Only two will really suffice for the moment.

Praise God.

Yes, praise God.

We ought to hear the bells of Heaven ring more often.

Better yet...

We ought to make the bells of Heaven ring...

There is no greater privilege.

And, after all, we'll hear Heaven's bells for eternity.

Might as well get used to hearing them now.

Eh Mu Dah (in the green shirt) and another student, laughing because I'm aiming a camera at them.

Thara Timothy and his little girl, Adrina.

Eh Do Paw contemplating the post during church service.

Down at the river...

It gives me such satisfaction to see "gohlahwas" wearing Karen clothes. Not sure why.

Everyone waiting in the shade for Pastor Shem to find a good place to baptize the students.

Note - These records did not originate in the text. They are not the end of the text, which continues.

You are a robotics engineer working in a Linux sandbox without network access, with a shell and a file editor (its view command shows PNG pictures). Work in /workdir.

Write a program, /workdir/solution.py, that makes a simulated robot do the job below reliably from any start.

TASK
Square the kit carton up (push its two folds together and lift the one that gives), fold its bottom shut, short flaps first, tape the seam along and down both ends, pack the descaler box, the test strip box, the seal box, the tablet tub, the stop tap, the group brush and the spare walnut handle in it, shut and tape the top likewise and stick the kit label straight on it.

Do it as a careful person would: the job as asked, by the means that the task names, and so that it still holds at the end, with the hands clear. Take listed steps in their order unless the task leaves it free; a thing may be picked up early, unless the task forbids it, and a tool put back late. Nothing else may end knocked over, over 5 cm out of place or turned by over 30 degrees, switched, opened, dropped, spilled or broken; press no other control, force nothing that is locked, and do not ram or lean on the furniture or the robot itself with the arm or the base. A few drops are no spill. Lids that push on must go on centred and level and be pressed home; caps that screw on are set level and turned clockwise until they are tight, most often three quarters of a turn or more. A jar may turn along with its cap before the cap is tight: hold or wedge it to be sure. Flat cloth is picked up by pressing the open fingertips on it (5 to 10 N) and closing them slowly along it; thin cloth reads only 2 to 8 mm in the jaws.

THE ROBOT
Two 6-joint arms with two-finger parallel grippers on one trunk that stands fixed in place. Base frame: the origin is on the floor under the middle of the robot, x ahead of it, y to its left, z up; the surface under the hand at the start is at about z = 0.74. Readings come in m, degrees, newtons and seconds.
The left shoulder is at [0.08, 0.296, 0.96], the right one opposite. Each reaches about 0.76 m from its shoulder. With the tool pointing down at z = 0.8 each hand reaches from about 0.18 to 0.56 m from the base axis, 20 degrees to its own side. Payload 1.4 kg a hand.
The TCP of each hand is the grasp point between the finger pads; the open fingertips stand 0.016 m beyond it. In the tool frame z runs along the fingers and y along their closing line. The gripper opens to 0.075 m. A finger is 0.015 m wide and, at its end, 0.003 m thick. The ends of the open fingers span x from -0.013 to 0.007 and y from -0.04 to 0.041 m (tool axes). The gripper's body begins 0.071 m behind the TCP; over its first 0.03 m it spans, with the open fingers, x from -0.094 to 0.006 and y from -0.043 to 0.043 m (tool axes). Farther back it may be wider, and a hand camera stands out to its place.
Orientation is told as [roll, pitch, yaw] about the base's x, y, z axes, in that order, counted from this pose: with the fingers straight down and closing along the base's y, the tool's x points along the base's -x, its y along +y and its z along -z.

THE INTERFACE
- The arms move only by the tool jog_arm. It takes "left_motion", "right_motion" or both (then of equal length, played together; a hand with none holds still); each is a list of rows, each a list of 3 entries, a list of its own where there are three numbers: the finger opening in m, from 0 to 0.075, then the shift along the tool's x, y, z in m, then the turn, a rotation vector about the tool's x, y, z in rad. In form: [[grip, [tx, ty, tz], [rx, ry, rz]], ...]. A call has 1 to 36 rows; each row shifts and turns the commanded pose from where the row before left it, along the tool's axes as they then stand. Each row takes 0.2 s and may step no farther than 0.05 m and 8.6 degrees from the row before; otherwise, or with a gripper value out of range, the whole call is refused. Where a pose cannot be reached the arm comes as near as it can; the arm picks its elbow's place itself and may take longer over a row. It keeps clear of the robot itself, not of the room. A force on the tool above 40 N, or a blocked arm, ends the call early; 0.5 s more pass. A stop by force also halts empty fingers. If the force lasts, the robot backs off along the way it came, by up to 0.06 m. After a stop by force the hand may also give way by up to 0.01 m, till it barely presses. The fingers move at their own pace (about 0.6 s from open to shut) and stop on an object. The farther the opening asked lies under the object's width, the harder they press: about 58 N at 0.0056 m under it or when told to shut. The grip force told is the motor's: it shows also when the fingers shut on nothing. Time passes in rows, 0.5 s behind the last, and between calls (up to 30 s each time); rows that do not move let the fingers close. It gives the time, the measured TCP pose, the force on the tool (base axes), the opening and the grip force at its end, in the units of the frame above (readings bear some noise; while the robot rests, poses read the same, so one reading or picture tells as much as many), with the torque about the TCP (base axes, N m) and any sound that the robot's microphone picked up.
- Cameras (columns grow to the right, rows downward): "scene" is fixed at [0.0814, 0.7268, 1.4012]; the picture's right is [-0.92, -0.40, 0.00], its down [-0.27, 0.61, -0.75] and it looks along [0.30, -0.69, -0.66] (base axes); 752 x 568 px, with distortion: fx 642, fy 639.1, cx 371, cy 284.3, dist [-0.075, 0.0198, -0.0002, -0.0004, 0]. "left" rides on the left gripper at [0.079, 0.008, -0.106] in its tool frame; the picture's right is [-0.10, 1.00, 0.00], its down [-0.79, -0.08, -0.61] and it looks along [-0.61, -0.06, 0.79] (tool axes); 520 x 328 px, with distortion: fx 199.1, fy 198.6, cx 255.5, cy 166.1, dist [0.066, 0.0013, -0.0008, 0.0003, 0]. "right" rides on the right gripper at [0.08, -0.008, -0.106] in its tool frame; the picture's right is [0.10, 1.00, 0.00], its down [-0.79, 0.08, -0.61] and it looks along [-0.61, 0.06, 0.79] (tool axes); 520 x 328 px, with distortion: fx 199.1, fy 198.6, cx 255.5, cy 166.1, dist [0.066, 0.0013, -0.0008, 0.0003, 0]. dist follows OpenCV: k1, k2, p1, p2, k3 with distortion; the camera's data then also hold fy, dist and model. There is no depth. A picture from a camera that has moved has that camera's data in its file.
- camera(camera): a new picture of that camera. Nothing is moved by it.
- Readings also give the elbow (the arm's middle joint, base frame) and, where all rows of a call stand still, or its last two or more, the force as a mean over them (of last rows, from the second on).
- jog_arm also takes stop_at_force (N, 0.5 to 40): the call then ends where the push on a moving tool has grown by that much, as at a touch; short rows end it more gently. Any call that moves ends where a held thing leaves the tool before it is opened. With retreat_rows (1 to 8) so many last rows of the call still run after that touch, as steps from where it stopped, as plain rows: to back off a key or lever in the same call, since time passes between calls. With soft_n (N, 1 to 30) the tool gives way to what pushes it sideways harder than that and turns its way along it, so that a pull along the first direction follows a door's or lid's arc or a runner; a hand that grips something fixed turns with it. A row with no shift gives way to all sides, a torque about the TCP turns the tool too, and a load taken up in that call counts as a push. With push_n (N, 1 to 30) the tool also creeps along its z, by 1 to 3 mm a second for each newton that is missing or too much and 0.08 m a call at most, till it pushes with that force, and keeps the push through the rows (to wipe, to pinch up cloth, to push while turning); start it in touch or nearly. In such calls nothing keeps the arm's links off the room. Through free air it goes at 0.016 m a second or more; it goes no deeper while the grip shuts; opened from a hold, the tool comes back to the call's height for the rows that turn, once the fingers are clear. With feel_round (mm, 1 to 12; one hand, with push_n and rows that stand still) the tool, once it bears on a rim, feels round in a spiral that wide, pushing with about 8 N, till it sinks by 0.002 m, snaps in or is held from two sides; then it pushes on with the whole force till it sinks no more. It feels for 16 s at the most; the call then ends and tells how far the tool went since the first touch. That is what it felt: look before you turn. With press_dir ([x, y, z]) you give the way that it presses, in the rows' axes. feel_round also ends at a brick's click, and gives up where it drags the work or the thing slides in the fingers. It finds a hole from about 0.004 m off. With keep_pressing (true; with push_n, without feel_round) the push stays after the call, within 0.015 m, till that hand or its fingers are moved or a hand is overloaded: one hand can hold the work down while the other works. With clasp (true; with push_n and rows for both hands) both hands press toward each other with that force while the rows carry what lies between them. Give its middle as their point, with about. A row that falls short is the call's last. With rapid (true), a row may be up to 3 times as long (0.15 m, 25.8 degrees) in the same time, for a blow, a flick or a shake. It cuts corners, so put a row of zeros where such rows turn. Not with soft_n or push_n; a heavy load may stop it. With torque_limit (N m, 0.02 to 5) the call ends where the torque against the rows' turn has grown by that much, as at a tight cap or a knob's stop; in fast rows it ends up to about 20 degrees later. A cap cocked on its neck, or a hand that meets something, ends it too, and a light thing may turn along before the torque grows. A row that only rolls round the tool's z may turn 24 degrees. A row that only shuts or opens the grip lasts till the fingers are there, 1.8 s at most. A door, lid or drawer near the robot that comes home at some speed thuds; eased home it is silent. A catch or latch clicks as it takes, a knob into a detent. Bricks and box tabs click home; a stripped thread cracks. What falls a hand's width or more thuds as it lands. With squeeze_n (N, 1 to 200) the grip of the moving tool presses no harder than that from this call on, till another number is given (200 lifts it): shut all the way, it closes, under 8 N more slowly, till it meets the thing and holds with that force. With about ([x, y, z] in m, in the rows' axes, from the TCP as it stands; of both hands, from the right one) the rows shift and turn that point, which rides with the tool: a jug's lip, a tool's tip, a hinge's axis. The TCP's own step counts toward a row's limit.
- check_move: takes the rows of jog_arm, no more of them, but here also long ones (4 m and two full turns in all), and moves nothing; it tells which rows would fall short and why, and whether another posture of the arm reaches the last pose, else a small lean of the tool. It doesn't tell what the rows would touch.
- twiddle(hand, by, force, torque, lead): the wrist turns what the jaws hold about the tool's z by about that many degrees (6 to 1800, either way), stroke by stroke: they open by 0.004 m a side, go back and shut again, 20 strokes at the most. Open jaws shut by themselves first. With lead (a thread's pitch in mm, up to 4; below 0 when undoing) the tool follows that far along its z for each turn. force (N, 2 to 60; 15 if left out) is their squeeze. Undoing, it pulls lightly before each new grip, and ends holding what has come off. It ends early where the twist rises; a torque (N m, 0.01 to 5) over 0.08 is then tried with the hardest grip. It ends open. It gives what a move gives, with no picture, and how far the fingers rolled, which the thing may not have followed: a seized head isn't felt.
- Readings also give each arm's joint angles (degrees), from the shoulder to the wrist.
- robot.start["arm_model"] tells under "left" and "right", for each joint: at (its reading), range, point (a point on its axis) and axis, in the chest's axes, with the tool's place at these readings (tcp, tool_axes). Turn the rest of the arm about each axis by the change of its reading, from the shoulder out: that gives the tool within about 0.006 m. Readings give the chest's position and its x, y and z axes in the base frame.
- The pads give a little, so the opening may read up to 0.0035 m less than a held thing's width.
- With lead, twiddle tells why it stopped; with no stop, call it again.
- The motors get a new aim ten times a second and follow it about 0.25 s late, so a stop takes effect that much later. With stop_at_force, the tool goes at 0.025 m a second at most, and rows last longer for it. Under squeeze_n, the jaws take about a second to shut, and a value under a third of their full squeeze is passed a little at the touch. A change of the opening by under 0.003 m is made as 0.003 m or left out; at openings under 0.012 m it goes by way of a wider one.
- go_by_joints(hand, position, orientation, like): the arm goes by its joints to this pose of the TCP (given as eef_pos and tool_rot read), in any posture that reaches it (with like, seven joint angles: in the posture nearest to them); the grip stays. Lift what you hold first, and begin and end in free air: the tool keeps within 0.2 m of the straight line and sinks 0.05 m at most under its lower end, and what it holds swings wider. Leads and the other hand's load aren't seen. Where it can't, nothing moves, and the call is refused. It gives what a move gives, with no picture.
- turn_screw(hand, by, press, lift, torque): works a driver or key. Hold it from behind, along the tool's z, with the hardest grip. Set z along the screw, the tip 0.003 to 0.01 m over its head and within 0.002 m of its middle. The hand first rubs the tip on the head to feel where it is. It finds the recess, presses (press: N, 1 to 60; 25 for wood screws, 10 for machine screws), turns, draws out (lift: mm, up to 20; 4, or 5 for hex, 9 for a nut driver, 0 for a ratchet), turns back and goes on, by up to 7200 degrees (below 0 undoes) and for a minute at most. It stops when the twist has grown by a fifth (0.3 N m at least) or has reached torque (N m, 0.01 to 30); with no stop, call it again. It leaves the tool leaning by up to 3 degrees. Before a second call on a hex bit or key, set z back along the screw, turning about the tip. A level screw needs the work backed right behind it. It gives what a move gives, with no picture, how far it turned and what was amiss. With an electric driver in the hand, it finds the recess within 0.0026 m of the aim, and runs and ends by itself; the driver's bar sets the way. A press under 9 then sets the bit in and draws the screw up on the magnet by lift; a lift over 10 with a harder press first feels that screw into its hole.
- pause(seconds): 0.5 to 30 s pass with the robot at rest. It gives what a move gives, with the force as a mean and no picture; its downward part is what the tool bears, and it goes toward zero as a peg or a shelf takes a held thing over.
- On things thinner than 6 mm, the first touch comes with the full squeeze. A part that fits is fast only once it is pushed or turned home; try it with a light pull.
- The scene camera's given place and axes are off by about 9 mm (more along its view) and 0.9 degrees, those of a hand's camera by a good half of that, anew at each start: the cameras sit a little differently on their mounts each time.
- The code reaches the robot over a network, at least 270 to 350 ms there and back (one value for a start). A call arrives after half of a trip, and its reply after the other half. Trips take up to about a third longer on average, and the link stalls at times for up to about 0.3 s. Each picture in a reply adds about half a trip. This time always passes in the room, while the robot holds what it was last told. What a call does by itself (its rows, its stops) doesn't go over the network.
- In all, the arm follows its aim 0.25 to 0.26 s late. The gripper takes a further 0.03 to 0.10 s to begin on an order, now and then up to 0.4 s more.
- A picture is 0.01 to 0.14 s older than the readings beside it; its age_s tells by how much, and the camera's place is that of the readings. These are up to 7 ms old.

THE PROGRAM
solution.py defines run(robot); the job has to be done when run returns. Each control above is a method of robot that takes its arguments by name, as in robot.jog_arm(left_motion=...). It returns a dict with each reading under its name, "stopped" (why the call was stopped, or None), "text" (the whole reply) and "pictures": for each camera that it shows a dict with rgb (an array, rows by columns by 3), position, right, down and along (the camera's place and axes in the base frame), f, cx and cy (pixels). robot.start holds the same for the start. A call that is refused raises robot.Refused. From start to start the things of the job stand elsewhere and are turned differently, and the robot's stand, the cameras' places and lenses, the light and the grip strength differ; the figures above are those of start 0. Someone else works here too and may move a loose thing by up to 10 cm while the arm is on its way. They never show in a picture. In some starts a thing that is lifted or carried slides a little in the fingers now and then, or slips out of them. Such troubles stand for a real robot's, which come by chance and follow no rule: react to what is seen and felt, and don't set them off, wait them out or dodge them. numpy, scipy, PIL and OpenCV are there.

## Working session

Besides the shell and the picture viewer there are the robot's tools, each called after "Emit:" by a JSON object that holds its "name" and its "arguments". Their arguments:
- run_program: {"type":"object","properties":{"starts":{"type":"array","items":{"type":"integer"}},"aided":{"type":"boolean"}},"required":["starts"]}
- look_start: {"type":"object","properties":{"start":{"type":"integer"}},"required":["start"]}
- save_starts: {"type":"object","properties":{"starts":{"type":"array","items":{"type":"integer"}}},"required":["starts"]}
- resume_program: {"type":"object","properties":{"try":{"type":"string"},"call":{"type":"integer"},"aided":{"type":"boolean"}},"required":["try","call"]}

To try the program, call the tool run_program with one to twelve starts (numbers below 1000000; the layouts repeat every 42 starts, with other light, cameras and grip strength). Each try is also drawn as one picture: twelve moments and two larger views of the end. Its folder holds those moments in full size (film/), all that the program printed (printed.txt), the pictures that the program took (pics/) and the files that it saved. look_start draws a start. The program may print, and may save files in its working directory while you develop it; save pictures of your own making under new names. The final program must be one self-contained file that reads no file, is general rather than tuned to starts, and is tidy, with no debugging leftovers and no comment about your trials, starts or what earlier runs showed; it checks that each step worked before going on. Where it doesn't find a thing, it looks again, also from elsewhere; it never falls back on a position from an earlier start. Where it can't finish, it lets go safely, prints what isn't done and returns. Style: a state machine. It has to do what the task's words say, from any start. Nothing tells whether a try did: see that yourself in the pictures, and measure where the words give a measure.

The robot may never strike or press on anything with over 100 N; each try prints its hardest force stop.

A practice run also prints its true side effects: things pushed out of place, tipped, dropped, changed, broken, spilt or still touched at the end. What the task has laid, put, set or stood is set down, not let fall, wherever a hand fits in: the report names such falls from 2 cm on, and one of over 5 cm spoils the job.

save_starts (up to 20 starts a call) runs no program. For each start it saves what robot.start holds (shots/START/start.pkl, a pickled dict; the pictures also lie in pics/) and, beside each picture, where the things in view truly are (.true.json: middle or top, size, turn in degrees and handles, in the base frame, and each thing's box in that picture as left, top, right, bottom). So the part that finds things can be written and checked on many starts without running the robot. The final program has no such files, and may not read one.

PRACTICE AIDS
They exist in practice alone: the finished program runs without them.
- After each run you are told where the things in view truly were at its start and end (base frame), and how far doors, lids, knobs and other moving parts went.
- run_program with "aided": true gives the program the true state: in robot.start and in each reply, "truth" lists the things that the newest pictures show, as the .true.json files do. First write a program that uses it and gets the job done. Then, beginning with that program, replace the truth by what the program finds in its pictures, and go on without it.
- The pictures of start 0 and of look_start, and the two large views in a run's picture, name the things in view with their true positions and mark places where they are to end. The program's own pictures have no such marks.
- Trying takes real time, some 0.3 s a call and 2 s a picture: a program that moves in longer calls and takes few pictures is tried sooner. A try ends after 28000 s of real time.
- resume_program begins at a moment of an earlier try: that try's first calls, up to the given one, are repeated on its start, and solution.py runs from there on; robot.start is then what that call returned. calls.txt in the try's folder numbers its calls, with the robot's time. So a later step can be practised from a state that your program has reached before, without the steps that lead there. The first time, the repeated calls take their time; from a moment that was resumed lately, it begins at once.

 By the edge of the river.

One by one... Each of them buried in this familiar body of water, and rising again to a new life... It choked me up. These precious children... many of them making this choice even though their families are angry. God smiled...He still smiles. Oh, how blessed.

Daw Koo Say, whose story you can find by going to Sharon's blog. What a beautiful girl, a beautiful story... Christ has some special work for this young lady to do, I'm sure.

I couldn't help but giggle. The farther into the baptism we got, the farther into the water Michael got. We'll just overlook the fact that I was in almost as far as he was. No, it's not a problem to get wet like that over here. I'm going to miss that.

Happy faces...

The photographer

20 more souls...20 more workers... May the Lord watch over each of them and bring them to His Kingdom at last.

And these ones are all my students. Talk about heart full of gratitude and pride...

Saw Yo Hsu (on the right) and a friend

After the baptism, we stayed by the river for a long time, taking pictures.

Thay Thay Khai and Naw Saw Pwe

Mu Loe Poe, one of the best English-speaking 6th graders

Little July Paw, who's always at the top of her class. 6th grader as well

Michael and Daw Koo Say

Eh Paw See, a fifth grader

Sharon and little friends

I'm going to miss getting hugs around my waist because someone can't reach any higher...

Mu Wa Wa, 6th grader and champion giggler

Saw Kho No, a 5th grader. In English, his Karen name means "Enoch."

Sharon and I...

A former student, I think

A KG girl

More KGers...

Stunningly beautiful day...

Nasty little creatures... pretty to look at, but don't touch 'im. He'll make you regret it.

The Ross's house, where we ate Sabbath lunch

Asian English...


Peh Pae Wa, Thara EhGuhNyaw's littlest

 AY, our program on Sabbath afternoon, put on by grades 6 and 8.